DejaGnu already has the requested feature as far as I can tell.
Rainer Orth wrote:
In the GCC testsuite, there's quite a number of tests (mostly in gcc/testsuite/gcc.target/i386, but also on powerpc and x86_64) that check if the host CPU supports some ISA extension at runtime and currently just exit (0) if that support is missing, producing a PASS result. That's not only highly confusing, but completely against the spirit of IEEE 1001.3. Some of those tests (rather some *-check.h headers that do the actual legwork of calling __cpuid or __builtin_cpu_supports) have provisions to print either PASSED or SKIPPED depending on the outcome of that test, but only in DEBUG mode.
These are problems with the GCC testsuite, not the DejaGnu framework.
It occured to me that it would be useful and reasonably simple to always prints these (or similarly stilyzed) comments and evaluate those from DejaGnu (respectively gcc-dg-prune). While there's already support for this for the compile step of a test (matching specific patterns and emitting e.g. ::unsupported::message which are then converted into an UNSUPPORTED result), the execution step only looks at the execution output to handle dg-output.
Looking at lib/dg.exp:dg-test, the execution step is performed by calling ${tool}_load, which is expected to produce a list of two elements, STATUS and OUTPUT. If STATUS is "pass", the framework can then further examine OUTPUT for expected execution results. If STATUS is "fail", the framework emits a verbose message reporting the state of the Tcl "errorCode" variable. Otherwise, STATUS is taken as the name of a test-reporting procedure and called.
The ${tool}_load (here probably "gcc_load") callback is supplied by the testsuite.
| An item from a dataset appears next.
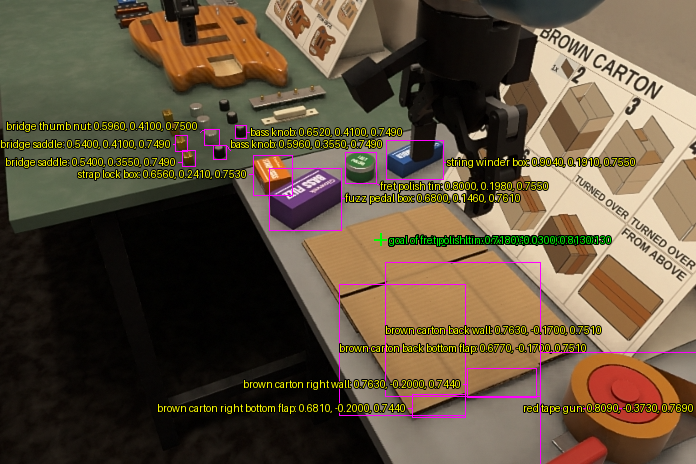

All you should need to do is improve those tests to report a different status if the required ISA support is not available (maybe "exit (42)" instead of "exit (0)"?) and arrange for gcc_load to recognize that status and return a list {unsupported ""}, which will cause the execution test to be reported as UNSUPPORTED, which should be the correct status if it depends on CPU features lacking on the current machine.